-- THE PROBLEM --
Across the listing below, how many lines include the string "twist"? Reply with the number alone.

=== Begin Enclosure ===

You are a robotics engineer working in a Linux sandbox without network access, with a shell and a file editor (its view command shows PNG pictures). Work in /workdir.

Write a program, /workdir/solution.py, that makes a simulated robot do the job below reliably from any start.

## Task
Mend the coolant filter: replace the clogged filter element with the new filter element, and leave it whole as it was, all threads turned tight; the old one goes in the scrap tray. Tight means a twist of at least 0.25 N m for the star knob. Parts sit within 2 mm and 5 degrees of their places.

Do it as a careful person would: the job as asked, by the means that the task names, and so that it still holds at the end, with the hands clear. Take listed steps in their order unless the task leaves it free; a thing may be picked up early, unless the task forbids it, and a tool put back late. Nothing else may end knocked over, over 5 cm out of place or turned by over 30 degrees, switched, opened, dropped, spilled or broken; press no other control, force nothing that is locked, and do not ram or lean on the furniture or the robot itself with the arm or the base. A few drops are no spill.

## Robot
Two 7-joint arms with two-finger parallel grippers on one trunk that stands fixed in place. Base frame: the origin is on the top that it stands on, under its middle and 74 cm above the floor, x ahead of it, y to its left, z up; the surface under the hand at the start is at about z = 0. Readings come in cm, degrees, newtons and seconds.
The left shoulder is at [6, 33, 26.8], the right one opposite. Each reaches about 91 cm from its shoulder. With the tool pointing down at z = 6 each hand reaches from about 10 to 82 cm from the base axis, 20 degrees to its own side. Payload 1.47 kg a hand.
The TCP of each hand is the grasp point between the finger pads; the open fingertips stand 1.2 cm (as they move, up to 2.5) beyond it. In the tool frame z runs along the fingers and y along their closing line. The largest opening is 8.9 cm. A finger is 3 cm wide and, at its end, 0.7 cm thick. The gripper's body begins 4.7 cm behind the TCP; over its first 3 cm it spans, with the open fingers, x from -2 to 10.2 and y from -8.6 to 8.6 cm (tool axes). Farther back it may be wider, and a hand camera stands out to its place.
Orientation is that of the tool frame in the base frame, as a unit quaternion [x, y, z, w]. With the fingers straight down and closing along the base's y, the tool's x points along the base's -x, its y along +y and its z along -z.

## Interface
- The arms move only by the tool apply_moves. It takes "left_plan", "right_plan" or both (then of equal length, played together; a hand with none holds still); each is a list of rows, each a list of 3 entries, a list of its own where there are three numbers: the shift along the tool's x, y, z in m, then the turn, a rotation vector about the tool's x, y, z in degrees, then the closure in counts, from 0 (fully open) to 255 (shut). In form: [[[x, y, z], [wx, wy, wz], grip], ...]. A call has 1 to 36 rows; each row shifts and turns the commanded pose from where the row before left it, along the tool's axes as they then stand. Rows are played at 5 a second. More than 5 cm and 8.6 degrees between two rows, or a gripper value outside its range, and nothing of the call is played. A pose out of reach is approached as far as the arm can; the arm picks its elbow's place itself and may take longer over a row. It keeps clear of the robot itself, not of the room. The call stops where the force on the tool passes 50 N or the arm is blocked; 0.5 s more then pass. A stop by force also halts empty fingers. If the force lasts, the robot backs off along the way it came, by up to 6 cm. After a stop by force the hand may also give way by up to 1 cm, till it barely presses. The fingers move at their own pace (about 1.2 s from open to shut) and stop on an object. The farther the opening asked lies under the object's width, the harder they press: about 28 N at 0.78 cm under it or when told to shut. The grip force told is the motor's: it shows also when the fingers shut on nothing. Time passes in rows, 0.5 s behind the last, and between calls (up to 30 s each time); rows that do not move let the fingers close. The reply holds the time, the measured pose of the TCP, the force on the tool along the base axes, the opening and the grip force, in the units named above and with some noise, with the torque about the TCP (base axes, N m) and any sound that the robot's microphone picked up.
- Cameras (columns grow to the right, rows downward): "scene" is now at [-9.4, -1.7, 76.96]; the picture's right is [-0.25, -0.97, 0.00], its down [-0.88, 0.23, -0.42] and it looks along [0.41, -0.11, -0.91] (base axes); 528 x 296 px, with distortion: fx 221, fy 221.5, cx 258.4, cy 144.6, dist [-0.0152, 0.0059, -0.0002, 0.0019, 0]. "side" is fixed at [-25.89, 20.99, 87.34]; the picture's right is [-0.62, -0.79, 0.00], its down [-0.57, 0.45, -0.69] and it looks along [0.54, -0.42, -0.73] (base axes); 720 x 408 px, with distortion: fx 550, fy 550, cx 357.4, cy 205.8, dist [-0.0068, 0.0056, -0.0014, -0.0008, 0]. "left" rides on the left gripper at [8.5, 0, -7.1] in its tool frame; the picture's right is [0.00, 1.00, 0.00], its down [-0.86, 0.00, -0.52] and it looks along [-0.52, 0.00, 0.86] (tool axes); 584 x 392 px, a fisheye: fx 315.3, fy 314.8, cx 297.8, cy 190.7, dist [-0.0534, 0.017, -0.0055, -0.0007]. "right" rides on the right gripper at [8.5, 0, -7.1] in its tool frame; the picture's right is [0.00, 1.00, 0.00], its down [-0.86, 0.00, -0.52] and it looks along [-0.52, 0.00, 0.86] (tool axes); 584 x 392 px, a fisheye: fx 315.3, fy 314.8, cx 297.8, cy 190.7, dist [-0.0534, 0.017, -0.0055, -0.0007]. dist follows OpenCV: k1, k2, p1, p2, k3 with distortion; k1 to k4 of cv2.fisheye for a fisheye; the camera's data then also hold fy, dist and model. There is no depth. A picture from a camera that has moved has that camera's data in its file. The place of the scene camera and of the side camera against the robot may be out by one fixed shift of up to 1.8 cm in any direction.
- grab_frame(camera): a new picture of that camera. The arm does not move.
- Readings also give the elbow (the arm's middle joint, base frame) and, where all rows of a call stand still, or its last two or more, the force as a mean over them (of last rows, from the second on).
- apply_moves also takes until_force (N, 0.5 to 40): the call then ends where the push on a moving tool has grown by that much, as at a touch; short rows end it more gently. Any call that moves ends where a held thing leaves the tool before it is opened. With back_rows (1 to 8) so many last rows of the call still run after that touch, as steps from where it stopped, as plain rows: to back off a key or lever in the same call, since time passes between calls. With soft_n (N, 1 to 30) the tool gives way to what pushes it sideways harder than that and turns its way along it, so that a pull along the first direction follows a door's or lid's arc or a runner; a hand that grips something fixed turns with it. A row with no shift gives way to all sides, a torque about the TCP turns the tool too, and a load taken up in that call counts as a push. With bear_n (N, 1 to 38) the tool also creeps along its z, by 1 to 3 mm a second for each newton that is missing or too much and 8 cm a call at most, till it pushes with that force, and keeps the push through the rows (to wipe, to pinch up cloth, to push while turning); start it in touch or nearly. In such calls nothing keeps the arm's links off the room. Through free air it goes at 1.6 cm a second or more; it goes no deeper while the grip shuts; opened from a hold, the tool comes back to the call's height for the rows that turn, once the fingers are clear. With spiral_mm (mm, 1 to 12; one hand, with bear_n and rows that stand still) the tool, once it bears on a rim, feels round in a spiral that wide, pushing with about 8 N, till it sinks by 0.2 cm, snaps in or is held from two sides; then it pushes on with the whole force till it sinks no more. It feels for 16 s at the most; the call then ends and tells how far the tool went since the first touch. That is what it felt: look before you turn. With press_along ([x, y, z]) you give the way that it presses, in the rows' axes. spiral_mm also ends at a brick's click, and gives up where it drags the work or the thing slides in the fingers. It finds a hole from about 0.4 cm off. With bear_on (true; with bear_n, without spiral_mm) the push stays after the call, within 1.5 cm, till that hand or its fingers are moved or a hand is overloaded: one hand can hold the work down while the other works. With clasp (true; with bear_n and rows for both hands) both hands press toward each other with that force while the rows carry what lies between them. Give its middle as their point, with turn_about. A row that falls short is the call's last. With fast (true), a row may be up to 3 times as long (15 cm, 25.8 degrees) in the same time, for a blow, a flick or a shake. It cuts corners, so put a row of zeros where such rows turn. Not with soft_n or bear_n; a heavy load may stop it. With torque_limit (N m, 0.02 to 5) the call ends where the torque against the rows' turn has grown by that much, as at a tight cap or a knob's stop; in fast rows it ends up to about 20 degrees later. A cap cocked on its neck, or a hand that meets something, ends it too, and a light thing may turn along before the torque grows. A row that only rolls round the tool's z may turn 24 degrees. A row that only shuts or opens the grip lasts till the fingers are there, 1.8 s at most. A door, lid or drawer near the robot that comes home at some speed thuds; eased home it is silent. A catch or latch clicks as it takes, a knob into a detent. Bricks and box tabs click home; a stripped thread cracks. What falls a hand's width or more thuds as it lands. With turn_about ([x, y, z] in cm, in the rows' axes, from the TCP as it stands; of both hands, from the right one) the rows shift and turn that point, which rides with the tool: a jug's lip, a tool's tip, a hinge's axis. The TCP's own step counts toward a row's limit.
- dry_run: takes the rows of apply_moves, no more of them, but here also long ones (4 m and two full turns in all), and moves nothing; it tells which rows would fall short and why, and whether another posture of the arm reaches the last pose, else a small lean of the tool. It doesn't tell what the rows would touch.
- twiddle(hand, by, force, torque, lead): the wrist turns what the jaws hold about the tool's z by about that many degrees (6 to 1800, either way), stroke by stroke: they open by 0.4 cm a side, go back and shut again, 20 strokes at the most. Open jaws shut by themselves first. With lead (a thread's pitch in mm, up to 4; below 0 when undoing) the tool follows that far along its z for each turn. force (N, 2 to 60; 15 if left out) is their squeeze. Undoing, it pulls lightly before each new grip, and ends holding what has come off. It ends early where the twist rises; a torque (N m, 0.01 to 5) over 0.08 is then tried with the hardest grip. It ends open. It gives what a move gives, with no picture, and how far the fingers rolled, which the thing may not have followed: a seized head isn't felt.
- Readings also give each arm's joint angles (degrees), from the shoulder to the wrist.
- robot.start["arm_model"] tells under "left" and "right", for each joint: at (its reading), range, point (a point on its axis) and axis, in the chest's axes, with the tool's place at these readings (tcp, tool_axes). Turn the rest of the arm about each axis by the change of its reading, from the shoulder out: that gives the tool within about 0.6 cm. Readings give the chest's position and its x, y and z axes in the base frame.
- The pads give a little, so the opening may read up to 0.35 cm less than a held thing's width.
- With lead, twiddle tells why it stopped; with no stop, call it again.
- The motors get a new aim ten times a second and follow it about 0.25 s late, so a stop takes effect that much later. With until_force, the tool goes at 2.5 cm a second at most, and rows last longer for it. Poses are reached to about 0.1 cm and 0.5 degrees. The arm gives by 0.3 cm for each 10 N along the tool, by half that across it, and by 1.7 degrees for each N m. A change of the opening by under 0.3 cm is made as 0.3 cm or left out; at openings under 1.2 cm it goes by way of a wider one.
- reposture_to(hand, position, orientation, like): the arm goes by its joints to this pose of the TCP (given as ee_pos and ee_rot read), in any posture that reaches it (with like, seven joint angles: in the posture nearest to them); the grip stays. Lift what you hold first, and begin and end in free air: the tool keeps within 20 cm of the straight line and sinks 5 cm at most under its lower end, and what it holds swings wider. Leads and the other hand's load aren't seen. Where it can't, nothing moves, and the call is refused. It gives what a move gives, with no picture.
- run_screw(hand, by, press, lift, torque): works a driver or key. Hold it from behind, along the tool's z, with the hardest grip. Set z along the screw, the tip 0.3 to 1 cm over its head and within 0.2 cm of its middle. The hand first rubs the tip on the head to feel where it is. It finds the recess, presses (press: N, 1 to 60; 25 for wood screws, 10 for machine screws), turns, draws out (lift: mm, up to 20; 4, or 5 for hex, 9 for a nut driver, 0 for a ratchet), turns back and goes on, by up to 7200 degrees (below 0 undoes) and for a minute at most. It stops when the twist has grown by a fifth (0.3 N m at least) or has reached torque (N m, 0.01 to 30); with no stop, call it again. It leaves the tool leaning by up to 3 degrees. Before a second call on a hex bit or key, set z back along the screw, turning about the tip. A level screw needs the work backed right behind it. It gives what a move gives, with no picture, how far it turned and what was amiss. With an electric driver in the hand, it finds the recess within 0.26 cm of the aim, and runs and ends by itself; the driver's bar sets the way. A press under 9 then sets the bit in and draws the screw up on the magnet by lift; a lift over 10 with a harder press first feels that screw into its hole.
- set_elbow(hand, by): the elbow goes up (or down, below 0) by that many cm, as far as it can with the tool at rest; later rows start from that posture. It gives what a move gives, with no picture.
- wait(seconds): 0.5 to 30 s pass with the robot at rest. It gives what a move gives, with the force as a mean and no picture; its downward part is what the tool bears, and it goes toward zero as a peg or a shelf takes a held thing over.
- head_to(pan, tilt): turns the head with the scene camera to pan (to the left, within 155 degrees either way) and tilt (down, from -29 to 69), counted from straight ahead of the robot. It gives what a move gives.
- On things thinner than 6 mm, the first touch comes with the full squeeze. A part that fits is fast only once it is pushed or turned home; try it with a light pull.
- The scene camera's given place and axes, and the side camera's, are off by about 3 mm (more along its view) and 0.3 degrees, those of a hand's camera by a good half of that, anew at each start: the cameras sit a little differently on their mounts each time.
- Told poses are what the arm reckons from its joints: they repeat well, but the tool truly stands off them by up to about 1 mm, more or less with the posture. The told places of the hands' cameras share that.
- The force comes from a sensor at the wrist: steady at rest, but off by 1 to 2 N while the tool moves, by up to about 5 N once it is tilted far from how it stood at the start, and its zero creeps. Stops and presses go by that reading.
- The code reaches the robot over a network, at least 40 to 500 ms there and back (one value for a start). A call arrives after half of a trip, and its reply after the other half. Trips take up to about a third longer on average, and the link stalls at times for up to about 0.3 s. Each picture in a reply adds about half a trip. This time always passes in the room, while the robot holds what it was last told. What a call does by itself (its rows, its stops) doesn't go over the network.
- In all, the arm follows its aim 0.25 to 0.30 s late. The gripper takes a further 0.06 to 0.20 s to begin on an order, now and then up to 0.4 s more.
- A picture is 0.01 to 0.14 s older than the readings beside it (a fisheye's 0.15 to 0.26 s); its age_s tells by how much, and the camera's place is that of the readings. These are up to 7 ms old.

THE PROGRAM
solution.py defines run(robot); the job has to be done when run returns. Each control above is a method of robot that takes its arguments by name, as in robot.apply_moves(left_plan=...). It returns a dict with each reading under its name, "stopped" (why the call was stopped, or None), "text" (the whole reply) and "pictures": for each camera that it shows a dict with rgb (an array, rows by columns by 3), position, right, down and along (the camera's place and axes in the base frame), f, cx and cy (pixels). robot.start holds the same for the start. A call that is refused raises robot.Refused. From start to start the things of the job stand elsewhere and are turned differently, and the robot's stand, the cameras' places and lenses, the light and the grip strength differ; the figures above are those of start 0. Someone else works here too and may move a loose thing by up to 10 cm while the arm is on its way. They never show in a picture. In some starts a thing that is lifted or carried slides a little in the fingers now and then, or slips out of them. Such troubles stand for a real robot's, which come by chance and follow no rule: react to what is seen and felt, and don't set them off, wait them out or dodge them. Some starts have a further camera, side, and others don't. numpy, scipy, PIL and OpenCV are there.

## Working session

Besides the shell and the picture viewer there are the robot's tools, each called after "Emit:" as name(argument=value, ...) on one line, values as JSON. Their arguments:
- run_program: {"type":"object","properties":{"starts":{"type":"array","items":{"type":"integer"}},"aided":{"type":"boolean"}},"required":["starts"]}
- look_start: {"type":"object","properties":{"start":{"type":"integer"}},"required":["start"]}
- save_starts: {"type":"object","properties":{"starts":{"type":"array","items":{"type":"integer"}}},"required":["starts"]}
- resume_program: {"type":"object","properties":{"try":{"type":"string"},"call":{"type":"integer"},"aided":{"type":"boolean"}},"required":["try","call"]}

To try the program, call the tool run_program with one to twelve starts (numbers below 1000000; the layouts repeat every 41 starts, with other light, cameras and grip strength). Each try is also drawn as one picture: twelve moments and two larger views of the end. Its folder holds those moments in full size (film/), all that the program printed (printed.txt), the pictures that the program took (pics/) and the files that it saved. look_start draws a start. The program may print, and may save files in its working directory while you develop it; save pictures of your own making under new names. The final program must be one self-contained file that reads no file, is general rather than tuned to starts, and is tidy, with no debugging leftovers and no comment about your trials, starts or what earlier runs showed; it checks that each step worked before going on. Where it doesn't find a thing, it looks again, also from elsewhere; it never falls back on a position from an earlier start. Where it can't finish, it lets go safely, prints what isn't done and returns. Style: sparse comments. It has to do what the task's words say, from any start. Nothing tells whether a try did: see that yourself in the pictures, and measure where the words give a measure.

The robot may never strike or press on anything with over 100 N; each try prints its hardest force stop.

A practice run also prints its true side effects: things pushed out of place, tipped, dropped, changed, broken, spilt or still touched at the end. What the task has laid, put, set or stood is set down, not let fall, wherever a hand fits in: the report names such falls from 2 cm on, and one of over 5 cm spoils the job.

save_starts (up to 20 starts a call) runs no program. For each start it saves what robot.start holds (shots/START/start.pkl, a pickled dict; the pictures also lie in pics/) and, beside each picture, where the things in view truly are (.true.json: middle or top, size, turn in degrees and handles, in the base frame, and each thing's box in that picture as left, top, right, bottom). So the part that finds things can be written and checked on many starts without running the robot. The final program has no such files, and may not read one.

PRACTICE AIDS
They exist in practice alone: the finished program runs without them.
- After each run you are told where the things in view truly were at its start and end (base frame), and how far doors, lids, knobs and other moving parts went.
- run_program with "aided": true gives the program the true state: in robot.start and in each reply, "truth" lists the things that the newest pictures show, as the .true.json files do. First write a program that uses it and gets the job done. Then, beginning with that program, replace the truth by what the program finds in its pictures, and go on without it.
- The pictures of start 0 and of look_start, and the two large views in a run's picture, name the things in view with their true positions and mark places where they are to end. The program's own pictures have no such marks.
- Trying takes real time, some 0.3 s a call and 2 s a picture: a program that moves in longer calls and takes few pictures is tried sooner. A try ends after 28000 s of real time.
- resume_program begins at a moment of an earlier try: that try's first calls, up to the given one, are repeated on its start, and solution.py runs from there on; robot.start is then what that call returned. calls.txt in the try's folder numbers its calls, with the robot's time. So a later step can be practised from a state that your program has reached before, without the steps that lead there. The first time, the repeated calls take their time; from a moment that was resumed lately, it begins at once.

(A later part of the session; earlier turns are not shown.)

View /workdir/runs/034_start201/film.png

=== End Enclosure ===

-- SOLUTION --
3